Таким образом, вместо одной были образованы две секретные комиссии, одна в Казани, а другая в Оренбурге.

«Обеим секретным комиссиям, – сказано было в высочайшем указе[388], – по делам иметь сношение и друг другу помогать должно. Причем обеим секретным комиссиям рекомендуется, чтобы они, при следствиях, сколь возможно от пристрастных расспросов воздержались».

В состав вновь образованных двух комиссий были назначены те же лица, которые находились в прежней, подчиненной А.И. Бибикову.

С разбитием мятежников под Татищевой крепостью и по освобождении Оренбурга от осады число захваченных участников мятежа было столь велико, что для производства следствия и суда пришлось образовать в Оренбурге особую следственную комиссию. В начале апреля 1774 года в Казани содержалось 169 колодников, тогда как в Оренбурге число их доходило до 4700 человек. Желая освободить Оренбург от такой массы арестантов, А.И. Бибиков отправил туда из Казани капитана Лунина и капитан-поручика Маврина, которые и должны были открыть действие секретной комиссии. С отъездом их в Казани остался один только Собакин, в помощь которому были отправлены капитан Волоцкой и прапорщик Горчаков, находившиеся в то время в Москве в распоряжении главнокомандующего князя М.Н. Волконского, для производства следствий.
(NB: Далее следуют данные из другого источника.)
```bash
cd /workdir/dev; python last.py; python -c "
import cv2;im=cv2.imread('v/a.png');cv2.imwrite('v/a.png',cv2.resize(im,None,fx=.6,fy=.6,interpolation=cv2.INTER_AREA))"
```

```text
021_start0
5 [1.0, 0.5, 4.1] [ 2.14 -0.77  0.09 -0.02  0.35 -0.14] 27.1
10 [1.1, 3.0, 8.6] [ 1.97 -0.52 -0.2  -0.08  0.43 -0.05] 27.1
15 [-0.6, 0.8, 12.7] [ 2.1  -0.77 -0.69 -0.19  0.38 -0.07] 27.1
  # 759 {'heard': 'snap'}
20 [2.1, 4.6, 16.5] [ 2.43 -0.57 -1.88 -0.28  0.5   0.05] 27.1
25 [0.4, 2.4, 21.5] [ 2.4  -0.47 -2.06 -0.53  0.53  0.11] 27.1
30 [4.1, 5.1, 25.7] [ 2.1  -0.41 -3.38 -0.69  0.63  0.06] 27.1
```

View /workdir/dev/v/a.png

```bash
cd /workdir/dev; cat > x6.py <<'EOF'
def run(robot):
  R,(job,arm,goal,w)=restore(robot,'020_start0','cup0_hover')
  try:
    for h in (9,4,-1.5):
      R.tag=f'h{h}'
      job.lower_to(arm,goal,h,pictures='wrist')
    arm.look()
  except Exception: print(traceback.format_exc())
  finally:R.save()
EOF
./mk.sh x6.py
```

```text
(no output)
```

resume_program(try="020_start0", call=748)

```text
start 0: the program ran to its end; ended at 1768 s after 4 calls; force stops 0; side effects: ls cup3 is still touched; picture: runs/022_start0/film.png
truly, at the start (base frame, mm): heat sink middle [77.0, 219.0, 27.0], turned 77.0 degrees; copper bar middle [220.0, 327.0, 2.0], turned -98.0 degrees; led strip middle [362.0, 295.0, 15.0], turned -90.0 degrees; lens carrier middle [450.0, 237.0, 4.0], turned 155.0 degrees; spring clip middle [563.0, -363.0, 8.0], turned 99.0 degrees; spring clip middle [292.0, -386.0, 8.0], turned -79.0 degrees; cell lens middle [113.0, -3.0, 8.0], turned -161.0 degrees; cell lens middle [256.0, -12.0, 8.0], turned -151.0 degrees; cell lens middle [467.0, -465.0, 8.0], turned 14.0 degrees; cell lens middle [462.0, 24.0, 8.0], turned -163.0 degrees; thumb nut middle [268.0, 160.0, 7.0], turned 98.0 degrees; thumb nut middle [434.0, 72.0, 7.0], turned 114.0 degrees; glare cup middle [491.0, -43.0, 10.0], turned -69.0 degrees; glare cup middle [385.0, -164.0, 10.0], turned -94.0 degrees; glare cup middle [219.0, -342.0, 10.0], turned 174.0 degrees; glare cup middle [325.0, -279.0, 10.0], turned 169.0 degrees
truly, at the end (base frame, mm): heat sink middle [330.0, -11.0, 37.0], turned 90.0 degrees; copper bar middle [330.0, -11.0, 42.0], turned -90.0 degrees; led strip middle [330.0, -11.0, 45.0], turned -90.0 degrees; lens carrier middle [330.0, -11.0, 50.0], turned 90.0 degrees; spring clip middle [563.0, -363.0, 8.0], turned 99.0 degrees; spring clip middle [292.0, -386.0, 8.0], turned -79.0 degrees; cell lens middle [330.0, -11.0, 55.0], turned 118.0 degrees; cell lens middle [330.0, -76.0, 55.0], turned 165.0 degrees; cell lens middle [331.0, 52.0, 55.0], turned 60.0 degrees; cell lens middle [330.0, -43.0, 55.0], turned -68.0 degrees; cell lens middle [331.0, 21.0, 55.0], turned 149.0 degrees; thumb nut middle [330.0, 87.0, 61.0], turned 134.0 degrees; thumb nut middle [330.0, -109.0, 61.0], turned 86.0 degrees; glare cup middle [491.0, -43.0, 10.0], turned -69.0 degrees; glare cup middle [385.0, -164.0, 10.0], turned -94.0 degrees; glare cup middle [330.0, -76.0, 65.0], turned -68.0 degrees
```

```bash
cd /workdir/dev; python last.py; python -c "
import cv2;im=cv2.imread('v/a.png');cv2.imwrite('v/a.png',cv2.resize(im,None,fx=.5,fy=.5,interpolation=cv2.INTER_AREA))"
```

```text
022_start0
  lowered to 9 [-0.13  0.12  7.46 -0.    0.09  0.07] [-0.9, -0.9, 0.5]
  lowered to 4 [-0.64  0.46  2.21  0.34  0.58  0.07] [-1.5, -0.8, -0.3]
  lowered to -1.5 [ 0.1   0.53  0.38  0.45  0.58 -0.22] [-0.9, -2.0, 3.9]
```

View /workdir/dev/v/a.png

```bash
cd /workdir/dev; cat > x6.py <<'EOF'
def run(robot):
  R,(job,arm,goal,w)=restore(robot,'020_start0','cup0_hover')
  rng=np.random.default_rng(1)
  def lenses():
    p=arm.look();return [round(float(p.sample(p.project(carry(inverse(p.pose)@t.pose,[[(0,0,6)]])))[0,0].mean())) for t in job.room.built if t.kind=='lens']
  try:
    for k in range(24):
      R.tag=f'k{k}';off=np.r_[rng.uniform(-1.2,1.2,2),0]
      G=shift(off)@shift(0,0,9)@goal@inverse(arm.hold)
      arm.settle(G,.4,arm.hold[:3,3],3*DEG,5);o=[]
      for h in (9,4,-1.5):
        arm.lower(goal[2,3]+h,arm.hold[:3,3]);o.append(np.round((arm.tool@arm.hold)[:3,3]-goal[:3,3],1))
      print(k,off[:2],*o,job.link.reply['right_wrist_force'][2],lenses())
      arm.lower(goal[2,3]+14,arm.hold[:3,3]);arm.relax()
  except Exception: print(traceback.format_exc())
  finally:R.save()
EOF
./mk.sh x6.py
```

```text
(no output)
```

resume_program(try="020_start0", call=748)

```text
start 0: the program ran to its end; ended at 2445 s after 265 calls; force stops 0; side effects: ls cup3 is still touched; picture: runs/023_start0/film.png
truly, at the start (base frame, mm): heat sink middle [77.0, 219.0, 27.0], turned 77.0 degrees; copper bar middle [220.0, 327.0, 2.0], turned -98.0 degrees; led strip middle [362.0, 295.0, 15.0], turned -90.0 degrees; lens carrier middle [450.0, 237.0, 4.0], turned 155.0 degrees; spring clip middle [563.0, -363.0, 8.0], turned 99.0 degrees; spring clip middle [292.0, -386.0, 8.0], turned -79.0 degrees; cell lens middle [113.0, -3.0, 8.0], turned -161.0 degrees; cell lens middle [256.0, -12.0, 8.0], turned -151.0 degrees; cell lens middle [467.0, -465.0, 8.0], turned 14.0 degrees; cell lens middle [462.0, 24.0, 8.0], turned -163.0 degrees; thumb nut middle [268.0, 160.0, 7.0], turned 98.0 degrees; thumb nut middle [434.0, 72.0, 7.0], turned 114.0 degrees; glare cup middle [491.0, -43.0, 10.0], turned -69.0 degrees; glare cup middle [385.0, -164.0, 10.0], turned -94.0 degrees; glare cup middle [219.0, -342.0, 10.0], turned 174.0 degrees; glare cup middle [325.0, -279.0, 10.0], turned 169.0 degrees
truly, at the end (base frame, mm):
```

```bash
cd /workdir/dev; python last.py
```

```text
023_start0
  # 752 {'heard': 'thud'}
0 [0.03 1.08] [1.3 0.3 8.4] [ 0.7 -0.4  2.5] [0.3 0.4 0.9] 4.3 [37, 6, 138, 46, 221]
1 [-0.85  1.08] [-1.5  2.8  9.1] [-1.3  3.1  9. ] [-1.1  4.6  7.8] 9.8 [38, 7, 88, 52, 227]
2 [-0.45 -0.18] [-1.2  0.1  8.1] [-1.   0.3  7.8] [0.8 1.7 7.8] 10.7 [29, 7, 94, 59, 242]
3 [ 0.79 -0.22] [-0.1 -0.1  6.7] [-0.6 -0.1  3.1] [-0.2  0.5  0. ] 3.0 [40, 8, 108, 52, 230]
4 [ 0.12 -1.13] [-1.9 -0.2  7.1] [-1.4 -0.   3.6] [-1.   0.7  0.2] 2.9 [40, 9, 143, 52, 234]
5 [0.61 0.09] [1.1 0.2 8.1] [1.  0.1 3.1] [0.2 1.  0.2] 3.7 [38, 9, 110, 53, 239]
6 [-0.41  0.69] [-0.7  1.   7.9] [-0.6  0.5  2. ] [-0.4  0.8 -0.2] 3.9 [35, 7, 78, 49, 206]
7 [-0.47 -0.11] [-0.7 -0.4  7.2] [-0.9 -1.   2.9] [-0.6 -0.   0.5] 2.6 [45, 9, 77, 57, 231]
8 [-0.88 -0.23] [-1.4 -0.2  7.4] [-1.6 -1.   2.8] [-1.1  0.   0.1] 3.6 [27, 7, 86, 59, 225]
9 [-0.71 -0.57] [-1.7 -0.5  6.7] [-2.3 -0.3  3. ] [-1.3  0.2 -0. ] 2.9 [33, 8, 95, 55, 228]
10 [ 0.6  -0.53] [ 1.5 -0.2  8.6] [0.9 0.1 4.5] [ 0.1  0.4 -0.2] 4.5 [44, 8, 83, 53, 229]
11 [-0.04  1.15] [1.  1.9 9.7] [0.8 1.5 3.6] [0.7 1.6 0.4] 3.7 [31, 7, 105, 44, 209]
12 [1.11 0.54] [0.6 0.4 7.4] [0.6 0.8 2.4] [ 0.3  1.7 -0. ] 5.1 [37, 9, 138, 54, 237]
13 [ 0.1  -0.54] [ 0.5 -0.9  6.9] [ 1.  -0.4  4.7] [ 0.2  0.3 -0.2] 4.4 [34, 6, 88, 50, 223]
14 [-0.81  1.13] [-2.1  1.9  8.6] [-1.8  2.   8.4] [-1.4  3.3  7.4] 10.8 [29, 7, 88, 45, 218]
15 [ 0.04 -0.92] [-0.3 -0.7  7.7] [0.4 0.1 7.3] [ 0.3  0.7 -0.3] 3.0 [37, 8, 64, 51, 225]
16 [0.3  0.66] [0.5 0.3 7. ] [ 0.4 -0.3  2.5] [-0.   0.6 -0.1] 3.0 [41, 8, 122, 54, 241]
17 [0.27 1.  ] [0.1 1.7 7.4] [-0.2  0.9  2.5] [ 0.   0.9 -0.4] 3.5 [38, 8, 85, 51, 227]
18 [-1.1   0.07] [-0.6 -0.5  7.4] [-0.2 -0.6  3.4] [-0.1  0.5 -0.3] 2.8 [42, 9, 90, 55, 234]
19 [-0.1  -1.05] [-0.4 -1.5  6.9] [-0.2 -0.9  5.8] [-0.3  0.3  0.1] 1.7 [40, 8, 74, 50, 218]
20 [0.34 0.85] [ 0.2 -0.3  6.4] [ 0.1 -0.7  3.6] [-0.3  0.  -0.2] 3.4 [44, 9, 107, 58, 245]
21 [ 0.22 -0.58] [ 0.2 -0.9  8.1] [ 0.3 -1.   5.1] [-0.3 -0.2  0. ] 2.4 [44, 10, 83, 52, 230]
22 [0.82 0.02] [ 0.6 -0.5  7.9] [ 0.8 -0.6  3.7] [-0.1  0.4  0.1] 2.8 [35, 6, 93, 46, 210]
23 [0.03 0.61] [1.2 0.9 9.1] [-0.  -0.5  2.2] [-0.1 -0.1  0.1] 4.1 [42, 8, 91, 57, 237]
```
Накопившееся в Первопрестольной столице значительное число арестованных по разным случаям сообщников Пугачева и беспрерывные допросы их затрудняли князя Волконского, и потому Екатерина II, собственно для допросов арестованных, отправила ему в помощь двух офицеров: лейб-гвардии Преображенского полка капитана Волоцкого и лейб-гвардии Семеновского полка прапорщика Горчакова. Императрица поручила князю Волконскому употреблять этих офицеров «при допросах по тайным делам, но с тем, чтобы ни малейшего истязания не делали»[389].